The mortgage comparison table on our website displays products from a wide range of lenders, by default they are organised by lowest initial rate.
There are limitations to using a comparison table. They cannot tell you if you are eligible for the mortgages you are looking at, base on lender criteria.
A specialist mortgage broker should prevent you from having to try and compare buy to let mortgages. A broker should ask you everything needed to find a mortgage that meets your objectives. It should also represents the best deal available, within those parameters.
Some lenders will not lend direct to a consumer. They will require that you secure a mortgage through an ‘intermediary’ – a mortgage professional.
A few buy to let lenders will only lend when they are working directly with the borrower.
For this reason, a broker cannot claim to have access to the whole of the buy to let mortgage marketplace.

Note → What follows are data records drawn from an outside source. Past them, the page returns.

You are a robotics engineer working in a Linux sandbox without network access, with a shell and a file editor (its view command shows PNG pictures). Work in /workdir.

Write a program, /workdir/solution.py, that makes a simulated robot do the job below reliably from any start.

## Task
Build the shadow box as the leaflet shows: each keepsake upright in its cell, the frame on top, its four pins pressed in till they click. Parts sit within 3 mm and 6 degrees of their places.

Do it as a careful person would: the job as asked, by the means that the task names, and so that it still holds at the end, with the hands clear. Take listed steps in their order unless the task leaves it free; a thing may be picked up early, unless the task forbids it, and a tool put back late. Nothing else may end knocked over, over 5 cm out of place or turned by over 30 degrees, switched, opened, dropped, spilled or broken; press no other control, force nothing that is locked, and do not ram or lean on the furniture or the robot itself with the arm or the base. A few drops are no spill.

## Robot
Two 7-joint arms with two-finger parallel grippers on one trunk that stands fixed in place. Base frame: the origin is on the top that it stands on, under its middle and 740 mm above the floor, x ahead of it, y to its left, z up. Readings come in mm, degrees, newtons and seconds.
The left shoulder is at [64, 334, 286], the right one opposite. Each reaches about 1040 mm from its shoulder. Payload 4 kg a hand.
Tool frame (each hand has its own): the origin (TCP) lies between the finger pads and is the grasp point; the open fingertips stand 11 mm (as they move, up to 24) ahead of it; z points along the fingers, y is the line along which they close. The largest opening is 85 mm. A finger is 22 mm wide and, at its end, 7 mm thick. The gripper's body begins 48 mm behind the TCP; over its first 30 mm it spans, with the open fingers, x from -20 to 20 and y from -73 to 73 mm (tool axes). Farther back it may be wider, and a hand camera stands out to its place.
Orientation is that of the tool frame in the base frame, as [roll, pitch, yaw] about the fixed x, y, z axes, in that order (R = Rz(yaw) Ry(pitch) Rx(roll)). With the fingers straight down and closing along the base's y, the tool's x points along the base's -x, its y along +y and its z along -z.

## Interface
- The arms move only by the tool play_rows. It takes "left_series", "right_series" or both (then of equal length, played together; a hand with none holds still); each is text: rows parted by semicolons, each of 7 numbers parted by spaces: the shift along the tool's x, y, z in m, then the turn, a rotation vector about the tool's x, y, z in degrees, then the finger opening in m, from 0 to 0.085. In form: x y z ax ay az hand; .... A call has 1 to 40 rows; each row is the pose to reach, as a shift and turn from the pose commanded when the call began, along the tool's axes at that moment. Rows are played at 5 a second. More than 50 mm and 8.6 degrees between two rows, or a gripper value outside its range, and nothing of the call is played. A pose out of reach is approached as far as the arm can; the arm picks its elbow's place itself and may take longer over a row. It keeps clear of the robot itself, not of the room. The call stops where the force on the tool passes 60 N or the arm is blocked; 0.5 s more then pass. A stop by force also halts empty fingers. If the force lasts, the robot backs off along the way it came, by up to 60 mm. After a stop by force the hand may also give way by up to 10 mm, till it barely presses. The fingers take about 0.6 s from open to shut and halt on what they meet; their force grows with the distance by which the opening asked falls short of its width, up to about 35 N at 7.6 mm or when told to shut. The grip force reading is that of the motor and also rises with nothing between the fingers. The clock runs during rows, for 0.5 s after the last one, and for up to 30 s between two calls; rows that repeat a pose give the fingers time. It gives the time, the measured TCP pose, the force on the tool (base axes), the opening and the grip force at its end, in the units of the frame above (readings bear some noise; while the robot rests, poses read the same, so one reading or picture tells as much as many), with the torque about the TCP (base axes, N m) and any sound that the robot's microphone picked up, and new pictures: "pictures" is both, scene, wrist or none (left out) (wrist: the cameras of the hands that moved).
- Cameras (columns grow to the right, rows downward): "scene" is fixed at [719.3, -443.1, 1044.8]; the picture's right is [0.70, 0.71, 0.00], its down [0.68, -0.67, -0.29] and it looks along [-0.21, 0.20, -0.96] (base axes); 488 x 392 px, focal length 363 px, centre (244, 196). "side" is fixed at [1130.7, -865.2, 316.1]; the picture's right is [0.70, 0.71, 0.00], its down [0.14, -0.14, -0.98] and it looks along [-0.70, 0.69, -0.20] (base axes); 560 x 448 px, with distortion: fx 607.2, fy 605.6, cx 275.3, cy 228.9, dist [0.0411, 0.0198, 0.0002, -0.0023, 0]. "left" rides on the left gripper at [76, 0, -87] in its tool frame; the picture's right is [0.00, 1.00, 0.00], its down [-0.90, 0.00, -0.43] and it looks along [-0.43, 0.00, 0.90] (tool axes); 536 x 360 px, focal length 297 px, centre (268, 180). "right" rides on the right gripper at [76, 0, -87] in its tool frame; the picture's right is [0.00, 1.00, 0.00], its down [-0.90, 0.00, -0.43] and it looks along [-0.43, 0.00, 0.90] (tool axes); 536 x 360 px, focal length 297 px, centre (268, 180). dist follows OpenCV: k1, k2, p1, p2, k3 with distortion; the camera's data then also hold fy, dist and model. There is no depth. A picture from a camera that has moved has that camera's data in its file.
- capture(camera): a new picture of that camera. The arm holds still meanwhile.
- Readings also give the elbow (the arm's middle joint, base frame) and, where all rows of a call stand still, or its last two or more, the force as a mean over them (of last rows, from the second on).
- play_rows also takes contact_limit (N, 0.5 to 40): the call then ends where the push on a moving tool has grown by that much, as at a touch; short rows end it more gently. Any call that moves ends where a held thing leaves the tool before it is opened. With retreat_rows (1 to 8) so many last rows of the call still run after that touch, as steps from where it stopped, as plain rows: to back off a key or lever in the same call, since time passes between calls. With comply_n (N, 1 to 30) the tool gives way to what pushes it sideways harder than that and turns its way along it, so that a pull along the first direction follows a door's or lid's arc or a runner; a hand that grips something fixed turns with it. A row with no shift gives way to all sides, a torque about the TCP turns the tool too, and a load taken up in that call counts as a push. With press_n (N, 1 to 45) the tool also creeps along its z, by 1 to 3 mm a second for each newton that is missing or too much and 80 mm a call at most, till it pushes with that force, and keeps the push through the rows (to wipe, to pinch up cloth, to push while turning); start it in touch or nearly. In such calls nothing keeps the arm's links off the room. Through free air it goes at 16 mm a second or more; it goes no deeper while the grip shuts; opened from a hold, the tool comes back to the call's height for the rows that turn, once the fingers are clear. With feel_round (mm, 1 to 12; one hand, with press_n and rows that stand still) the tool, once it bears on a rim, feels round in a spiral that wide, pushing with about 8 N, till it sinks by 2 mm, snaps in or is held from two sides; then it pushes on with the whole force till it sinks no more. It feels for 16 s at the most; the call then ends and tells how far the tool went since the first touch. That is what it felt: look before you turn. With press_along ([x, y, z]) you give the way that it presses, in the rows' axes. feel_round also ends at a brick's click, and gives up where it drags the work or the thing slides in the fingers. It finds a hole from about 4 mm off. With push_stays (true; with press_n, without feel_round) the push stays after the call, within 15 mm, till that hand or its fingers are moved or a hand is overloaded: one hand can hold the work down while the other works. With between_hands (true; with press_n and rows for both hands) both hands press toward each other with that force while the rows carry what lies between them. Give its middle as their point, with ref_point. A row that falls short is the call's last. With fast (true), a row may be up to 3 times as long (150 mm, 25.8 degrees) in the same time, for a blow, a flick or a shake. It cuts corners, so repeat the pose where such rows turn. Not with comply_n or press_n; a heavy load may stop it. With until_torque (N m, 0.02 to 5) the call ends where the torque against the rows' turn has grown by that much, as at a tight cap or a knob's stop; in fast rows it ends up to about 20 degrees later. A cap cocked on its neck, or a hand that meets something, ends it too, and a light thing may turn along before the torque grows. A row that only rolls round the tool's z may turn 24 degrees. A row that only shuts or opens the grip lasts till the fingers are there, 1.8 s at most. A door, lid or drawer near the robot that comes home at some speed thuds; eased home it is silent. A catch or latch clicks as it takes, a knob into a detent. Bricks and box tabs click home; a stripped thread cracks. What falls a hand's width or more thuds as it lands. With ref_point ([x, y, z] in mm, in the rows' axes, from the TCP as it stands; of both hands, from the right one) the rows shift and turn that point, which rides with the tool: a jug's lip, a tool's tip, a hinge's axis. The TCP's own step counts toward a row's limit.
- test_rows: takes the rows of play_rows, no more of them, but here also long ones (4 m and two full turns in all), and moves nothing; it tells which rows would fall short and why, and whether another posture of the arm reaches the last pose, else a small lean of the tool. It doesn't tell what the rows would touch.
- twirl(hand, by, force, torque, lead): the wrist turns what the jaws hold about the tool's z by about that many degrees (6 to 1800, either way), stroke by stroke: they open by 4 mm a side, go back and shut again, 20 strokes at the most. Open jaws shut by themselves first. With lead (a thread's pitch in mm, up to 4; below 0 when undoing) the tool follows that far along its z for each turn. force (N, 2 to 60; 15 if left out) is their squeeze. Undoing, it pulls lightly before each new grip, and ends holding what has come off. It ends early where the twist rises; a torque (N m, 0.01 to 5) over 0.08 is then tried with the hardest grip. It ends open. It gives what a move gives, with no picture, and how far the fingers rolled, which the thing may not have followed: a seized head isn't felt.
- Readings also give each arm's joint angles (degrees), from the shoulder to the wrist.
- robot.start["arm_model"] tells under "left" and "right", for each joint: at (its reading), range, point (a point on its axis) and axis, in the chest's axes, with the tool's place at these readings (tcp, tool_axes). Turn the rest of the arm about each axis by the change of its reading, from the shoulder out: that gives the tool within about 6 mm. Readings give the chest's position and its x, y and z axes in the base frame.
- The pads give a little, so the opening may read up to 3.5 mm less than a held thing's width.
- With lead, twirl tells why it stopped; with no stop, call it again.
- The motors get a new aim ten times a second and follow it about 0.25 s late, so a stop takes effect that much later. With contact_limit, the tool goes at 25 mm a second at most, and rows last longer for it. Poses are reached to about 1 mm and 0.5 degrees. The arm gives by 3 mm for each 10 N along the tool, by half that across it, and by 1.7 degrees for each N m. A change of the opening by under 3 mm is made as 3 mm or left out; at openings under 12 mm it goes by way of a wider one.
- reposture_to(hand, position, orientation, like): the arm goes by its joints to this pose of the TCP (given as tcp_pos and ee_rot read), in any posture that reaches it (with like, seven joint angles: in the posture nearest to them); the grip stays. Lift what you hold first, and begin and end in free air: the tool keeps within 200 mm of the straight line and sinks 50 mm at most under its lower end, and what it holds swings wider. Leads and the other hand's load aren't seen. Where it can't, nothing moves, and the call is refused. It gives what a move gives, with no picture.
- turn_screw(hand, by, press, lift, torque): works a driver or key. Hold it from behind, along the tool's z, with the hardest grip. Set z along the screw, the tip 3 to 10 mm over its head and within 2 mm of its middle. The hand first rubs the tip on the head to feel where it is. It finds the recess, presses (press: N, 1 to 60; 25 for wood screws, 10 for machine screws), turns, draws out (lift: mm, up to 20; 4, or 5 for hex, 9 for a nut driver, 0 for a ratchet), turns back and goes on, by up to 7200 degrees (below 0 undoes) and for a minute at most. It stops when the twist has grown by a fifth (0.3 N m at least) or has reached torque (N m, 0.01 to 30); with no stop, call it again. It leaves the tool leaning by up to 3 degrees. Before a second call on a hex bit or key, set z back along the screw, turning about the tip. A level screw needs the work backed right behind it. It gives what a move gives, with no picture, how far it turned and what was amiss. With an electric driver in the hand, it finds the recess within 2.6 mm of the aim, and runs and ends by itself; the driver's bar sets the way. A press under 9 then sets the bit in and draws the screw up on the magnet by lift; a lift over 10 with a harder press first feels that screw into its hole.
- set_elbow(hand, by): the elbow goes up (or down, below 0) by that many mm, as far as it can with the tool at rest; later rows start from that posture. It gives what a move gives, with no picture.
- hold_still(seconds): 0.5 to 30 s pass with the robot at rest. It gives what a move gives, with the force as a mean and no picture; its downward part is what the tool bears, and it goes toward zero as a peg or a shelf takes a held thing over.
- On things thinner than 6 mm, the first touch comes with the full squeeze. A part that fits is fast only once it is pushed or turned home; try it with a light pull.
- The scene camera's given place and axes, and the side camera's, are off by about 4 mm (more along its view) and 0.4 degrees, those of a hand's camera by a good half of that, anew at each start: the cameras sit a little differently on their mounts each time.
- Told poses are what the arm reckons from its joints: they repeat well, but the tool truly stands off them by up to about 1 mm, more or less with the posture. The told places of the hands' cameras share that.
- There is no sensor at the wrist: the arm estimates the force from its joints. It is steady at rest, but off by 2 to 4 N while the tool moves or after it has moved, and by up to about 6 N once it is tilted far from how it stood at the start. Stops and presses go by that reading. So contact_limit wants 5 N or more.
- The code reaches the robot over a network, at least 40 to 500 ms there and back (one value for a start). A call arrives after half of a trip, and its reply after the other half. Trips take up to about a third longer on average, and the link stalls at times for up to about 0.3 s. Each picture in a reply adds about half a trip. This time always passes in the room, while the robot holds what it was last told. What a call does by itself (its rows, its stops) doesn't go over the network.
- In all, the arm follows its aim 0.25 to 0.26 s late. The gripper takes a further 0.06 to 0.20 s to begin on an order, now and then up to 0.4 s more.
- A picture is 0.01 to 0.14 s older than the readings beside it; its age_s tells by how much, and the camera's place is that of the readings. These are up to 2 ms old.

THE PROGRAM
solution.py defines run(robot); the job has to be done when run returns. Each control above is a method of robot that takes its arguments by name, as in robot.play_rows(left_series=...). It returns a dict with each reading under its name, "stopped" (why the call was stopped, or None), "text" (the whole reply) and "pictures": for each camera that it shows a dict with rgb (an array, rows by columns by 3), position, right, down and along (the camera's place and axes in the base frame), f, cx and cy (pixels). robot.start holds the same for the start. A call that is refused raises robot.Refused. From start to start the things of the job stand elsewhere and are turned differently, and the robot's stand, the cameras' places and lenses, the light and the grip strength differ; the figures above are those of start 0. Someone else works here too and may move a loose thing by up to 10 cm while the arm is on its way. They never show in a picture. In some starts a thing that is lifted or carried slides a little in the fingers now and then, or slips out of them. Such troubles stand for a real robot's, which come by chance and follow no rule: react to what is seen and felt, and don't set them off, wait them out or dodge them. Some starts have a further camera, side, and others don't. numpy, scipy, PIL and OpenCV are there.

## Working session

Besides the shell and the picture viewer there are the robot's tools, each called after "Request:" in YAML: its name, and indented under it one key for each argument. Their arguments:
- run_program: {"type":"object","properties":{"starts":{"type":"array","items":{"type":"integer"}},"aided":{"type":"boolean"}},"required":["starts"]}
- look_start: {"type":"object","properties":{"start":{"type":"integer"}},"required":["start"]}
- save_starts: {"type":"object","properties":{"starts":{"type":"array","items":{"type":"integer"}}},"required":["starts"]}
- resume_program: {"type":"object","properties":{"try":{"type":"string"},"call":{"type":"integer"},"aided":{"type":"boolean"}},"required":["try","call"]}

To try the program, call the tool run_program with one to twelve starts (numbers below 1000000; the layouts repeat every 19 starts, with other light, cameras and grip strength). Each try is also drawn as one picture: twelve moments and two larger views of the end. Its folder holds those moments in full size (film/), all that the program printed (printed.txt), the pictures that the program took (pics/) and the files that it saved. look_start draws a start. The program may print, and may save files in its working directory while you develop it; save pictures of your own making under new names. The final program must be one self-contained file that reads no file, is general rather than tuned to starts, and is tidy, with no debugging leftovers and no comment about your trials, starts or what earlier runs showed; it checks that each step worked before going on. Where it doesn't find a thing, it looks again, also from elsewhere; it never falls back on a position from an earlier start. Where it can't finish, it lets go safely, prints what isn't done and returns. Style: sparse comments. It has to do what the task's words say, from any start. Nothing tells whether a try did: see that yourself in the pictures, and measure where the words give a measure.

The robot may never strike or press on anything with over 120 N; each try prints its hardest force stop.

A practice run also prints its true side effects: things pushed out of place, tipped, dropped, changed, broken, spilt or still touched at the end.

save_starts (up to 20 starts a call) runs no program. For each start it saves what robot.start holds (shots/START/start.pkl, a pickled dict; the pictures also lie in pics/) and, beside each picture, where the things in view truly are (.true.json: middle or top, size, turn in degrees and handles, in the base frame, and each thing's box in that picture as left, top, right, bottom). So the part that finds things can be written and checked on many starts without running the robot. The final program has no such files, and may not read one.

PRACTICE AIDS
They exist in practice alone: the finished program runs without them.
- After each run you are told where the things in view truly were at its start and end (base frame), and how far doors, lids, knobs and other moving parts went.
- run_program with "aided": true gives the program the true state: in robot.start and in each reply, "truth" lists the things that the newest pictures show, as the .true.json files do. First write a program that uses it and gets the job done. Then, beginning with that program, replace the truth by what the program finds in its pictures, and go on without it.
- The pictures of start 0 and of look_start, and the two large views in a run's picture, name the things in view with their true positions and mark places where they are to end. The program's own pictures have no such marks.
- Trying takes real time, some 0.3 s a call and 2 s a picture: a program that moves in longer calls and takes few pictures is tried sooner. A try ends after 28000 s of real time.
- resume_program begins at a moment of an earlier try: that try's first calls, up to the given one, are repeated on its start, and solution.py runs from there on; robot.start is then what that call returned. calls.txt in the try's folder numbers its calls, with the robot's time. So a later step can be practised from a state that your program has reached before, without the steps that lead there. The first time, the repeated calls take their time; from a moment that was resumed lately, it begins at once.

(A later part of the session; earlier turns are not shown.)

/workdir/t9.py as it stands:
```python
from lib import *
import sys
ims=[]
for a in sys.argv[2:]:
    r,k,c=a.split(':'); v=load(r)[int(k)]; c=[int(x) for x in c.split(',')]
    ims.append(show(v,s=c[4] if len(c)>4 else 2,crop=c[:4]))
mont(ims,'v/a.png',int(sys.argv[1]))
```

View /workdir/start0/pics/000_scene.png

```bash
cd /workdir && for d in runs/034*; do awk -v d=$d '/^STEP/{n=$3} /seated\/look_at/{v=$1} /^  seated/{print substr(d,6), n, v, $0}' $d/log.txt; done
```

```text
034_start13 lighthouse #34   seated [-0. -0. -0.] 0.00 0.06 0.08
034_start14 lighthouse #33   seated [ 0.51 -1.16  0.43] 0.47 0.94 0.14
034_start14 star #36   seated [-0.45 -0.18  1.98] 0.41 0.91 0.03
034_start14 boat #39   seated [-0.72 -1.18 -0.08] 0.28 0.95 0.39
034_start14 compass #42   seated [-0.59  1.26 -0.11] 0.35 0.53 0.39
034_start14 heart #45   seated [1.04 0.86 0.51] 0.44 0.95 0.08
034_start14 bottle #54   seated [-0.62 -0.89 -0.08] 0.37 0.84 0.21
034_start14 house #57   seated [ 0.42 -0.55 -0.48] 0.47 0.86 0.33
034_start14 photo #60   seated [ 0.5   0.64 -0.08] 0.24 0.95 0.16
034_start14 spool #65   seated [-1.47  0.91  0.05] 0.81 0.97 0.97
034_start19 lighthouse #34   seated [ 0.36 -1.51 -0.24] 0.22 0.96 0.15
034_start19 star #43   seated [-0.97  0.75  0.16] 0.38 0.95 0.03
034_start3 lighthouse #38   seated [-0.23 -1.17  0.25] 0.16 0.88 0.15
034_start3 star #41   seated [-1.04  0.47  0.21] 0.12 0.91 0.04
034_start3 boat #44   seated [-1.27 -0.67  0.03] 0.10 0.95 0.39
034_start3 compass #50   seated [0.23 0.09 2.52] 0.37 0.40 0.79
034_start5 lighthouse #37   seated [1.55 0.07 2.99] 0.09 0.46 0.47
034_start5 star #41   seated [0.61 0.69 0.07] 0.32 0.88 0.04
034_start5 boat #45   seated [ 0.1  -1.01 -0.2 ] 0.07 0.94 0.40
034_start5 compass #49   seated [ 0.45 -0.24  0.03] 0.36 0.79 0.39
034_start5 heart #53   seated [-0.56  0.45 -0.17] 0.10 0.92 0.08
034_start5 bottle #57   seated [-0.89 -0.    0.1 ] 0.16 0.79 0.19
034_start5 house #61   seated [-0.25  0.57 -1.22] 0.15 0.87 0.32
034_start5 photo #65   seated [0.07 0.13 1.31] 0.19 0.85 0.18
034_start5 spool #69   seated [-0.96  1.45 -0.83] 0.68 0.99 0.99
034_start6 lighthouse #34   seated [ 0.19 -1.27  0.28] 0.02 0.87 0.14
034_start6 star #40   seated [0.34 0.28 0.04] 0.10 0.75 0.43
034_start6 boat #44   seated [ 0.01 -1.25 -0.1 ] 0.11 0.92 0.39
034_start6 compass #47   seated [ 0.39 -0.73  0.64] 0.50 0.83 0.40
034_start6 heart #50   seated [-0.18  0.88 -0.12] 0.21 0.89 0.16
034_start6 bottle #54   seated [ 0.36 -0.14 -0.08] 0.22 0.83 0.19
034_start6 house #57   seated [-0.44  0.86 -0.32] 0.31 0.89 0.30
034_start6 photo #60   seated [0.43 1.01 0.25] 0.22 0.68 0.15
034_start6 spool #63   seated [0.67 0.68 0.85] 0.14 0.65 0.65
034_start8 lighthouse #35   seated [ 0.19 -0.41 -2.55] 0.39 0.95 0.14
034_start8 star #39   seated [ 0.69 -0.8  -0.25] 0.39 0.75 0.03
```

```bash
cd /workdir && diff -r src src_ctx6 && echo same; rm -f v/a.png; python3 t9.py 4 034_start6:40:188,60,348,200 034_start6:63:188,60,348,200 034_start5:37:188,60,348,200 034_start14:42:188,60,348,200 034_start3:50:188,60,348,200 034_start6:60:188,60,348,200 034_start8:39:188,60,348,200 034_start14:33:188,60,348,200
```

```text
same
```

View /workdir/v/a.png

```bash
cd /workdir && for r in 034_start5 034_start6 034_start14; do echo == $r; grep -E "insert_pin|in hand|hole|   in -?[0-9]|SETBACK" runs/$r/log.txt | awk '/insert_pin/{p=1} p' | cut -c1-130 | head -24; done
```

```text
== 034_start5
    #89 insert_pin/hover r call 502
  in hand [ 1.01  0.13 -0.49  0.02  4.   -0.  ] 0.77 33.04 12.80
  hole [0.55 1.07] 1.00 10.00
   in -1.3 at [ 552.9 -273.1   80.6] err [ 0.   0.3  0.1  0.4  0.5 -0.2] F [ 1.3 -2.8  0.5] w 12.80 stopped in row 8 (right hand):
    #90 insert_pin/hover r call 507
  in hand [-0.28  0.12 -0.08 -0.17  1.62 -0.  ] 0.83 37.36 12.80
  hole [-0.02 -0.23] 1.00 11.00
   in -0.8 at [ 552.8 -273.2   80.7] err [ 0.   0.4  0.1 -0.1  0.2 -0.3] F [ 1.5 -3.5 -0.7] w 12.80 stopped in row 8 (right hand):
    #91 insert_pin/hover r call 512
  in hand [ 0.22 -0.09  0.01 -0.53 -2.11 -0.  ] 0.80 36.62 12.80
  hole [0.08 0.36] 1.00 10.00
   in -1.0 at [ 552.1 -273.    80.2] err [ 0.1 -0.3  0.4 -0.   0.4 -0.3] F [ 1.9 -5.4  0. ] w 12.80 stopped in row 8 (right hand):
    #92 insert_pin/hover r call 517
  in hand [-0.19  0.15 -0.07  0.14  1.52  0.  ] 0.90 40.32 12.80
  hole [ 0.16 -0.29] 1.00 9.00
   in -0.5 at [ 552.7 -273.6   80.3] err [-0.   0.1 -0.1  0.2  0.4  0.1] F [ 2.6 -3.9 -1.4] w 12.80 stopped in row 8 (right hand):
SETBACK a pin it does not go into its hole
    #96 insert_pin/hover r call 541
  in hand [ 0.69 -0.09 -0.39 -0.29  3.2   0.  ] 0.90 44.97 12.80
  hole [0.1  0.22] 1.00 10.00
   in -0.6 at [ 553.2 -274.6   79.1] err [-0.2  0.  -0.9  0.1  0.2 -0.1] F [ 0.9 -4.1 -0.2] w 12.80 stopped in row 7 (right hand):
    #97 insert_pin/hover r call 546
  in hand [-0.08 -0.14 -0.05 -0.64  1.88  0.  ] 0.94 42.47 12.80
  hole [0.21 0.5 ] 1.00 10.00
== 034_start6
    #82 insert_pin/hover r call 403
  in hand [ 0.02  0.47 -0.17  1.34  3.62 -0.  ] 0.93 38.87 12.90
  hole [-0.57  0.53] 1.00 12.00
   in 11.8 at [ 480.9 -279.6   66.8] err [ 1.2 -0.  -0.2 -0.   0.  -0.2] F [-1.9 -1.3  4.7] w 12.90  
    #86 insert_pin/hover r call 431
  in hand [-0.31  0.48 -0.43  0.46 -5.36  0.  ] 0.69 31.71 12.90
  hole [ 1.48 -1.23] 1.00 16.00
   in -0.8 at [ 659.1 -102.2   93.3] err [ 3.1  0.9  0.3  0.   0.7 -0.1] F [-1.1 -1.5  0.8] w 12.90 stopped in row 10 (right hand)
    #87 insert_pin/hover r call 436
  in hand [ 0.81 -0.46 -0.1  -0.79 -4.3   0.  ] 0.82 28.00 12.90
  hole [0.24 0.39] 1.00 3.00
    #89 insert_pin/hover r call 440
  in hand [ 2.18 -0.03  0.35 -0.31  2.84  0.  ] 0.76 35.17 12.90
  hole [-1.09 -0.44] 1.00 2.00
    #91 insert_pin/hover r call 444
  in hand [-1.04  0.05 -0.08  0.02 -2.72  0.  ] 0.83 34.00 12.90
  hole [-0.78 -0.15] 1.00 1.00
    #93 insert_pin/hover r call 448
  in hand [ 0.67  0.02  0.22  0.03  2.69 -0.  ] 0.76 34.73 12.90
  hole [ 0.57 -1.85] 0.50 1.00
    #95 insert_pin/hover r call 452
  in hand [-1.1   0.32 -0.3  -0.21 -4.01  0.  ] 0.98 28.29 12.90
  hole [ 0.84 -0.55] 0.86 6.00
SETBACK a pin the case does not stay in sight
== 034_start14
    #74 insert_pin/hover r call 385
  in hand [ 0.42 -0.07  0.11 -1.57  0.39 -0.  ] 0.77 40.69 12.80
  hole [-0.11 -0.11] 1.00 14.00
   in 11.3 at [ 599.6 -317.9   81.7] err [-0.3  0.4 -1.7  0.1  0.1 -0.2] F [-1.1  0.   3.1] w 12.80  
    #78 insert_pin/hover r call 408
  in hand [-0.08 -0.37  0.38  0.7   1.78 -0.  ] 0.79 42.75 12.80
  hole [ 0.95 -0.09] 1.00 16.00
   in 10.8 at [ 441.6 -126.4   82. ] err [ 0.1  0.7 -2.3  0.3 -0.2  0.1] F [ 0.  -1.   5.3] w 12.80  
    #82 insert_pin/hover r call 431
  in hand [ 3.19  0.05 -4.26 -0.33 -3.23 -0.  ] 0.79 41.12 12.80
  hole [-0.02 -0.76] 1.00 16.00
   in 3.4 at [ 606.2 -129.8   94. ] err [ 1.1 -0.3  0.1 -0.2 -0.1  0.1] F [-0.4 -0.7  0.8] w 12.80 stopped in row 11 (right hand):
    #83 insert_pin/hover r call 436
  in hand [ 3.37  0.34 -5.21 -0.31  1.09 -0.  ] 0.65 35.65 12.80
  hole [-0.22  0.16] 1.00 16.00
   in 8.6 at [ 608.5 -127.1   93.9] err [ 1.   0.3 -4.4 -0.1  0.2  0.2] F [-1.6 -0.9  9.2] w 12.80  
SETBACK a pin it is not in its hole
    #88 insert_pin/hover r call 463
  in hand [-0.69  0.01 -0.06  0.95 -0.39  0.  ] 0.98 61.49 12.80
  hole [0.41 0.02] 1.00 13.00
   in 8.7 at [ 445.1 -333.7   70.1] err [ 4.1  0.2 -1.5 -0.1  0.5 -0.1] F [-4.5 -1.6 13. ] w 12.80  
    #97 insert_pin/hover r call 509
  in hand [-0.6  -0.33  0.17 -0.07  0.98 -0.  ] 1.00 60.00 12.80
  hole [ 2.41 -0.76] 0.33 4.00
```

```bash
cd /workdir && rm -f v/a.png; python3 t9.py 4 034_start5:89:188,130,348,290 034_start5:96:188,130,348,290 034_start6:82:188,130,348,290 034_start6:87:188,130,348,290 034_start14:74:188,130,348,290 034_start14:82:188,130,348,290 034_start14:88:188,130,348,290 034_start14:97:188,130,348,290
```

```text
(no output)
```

Commercial Trust works with around 80 lenders, representative of the buy to let mortgage marketplace. This means we will identify a mortgage from thousands on offer.
The only reason we will select the mortgage we recommend to you, is because we have worked to establish it is the best deal for you.
Can I change my mortgage to a buy-to-let?
Yes. If you are moving out of your residential home so you can rent it out, you can switch from a residential mortgage to a buy to let mortgage.
You can also switch onto a buy to let mortgage and increase your borrowing, so you raise capital for the deposit to buy another residential house. This is called “let to buy”.
Are buy-to-let mortgage interest rates different from residential rates?
Yes. Buy to let mortgage rates are different from residential rates. They are different types of product, with different criteria.
Can I get a normal mortgage and rent out a property?
You cannot get a standard, residential mortgage on a property that you will rent out indefinitely.
If the property is your home and you want to rent it temporarily, you can ask your lender to give you ‘consent to let’. There may be an additional cost associated with this.
Why can’t I get a residential mortgage and rent out the property?
Taking out a residential mortgage and renting out the property, without permission from your lender, is likely to breach the terms and conditions of your mortgage.
Is a buy-to-let mortgage cheaper than a standard mortgage?
In the past, buy to let mortgages rates used to be higher than residential mortgage rates.
At the moment, buy to let mortgages are available at historically low rates. So, the gap between buy to let mortgage rates and residential mortgage rates is narrower.
Buy to let mortgage rates are usually a little higher than residential rates.